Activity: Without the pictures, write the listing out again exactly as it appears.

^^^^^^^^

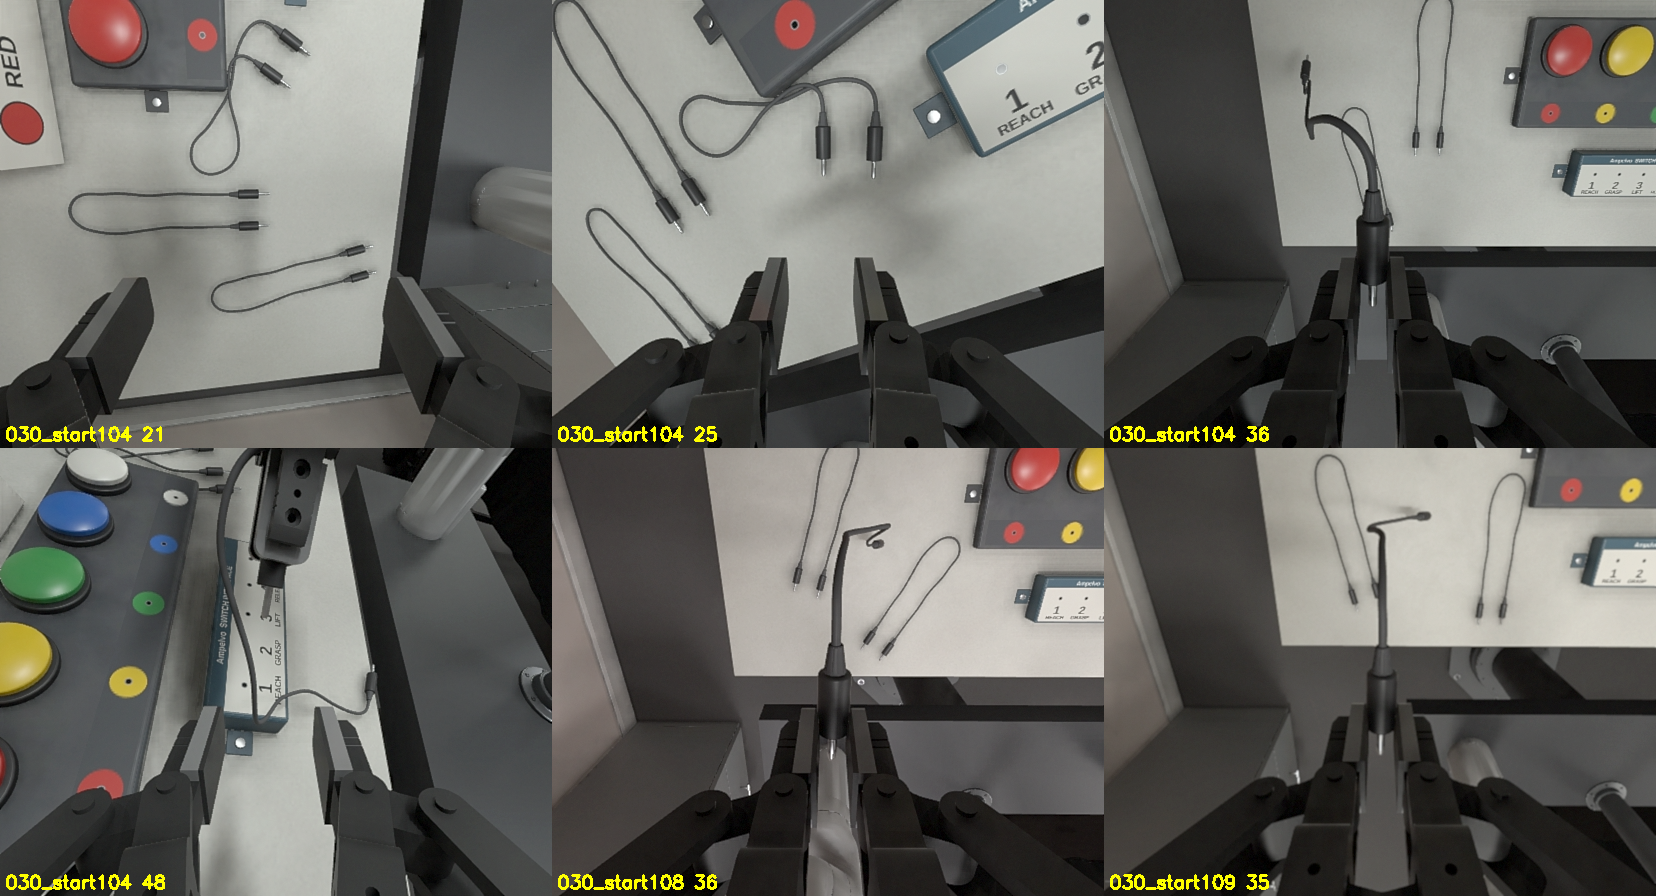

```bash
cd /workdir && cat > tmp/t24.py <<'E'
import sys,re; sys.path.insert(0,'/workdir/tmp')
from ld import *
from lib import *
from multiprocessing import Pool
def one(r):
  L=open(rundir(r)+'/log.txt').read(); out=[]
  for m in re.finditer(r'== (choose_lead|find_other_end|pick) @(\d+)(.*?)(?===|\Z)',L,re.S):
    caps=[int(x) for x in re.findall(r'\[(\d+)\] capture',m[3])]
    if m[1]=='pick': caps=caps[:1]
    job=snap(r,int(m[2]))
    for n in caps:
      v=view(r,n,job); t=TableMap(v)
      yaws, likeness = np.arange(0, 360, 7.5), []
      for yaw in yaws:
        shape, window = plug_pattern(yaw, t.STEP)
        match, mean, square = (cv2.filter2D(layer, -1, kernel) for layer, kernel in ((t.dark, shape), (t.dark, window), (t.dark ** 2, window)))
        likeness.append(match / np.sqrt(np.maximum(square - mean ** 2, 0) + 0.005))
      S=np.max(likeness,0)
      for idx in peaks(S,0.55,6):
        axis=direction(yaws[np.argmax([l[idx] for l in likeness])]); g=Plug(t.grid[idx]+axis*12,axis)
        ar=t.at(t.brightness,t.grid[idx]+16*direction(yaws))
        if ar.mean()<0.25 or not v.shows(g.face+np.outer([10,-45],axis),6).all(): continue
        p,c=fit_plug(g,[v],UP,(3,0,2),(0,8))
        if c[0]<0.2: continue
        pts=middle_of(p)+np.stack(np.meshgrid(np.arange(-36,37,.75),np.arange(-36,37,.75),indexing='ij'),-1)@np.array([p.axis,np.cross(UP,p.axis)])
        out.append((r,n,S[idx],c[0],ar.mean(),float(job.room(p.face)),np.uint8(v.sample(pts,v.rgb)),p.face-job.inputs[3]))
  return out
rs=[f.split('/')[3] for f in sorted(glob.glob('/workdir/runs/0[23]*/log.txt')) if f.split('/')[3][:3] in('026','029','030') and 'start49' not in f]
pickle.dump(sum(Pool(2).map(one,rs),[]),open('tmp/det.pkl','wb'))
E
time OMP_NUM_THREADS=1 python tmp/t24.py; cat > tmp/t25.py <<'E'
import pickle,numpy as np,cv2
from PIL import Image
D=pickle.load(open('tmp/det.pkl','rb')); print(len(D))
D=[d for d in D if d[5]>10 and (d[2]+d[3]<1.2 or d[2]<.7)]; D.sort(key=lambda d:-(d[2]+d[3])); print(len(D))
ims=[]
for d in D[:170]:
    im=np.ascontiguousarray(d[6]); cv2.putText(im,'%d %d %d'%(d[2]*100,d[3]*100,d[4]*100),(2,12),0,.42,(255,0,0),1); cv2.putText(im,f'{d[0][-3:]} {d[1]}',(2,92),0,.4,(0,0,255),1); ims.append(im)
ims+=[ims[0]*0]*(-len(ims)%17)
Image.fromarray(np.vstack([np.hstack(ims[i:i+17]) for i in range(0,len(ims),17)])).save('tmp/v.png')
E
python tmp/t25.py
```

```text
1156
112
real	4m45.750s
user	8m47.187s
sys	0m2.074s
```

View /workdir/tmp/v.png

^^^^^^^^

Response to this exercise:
```bash
cd /workdir && cat > tmp/t24.py <<'E'
import sys,re; sys.path.insert(0,'/workdir/tmp')
from ld import *
from lib import *
from multiprocessing import Pool
def one(r):
  L=open(rundir(r)+'/log.txt').read(); out=[]
  for m in re.finditer(r'== (choose_lead|find_other_end|pick) @(\d+)(.*?)(?===|\Z)',L,re.S):
    caps=[int(x) for x in re.findall(r'\[(\d+)\] capture',m[3])]
    if m[1]=='pick': caps=caps[:1]
    job=snap(r,int(m[2]))
    for n in caps:
      v=view(r,n,job); t=TableMap(v)
      yaws, likeness = np.arange(0, 360, 7.5), []
      for yaw in yaws:
        shape, window = plug_pattern(yaw, t.STEP)
        match, mean, square = (cv2.filter2D(layer, -1, kernel) for layer, kernel in ((t.dark, shape), (t.dark, window), (t.dark ** 2, window)))
        likeness.append(match / np.sqrt(np.maximum(square - mean ** 2, 0) + 0.005))
      S=np.max(likeness,0)
      for idx in peaks(S,0.55,6):
        axis=direction(yaws[np.argmax([l[idx] for l in likeness])]); g=Plug(t.grid[idx]+axis*12,axis)
        ar=t.at(t.brightness,t.grid[idx]+16*direction(yaws))
        if ar.mean()<0.25 or not v.shows(g.face+np.outer([10,-45],axis),6).all(): continue
        p,c=fit_plug(g,[v],UP,(3,0,2),(0,8))
        if c[0]<0.2: continue
        pts=middle_of(p)+np.stack(np.meshgrid(np.arange(-36,37,.75),np.arange(-36,37,.75),indexing='ij'),-1)@np.array([p.axis,np.cross(UP,p.axis)])
        out.append((r,n,S[idx],c[0],ar.mean(),float(job.room(p.face)),np.uint8(v.sample(pts,v.rgb)),p.face-job.inputs[3]))
  return out
rs=[f.split('/')[3] for f in sorted(glob.glob('/workdir/runs/0[23]*/log.txt')) if f.split('/')[3][:3] in('026','029','030') and 'start49' not in f]
pickle.dump(sum(Pool(2).map(one,rs),[]),open('tmp/det.pkl','wb'))
E
time OMP_NUM_THREADS=1 python tmp/t24.py; cat > tmp/t25.py <<'E'
import pickle,numpy as np,cv2
from PIL import Image
D=pickle.load(open('tmp/det.pkl','rb')); print(len(D))
D=[d for d in D if d[5]>10 and (d[2]+d[3]<1.2 or d[2]<.7)]; D.sort(key=lambda d:-(d[2]+d[3])); print(len(D))
ims=[]
for d in D[:170]:
    im=np.ascontiguousarray(d[6]); cv2.putText(im,'%d %d %d'%(d[2]*100,d[3]*100,d[4]*100),(2,12),0,.42,(255,0,0),1); cv2.putText(im,f'{d[0][-3:]} {d[1]}',(2,92),0,.4,(0,0,255),1); ims.append(im)
ims+=[ims[0]*0]*(-len(ims)%17)
Image.fromarray(np.vstack([np.hstack(ims[i:i+17]) for i in range(0,len(ims),17)])).save('tmp/v.png')
E
python tmp/t25.py
```

```text
1156
112
real	4m45.750s
user	8m47.187s
sys	0m2.074s
```

View /workdir/tmp/v.png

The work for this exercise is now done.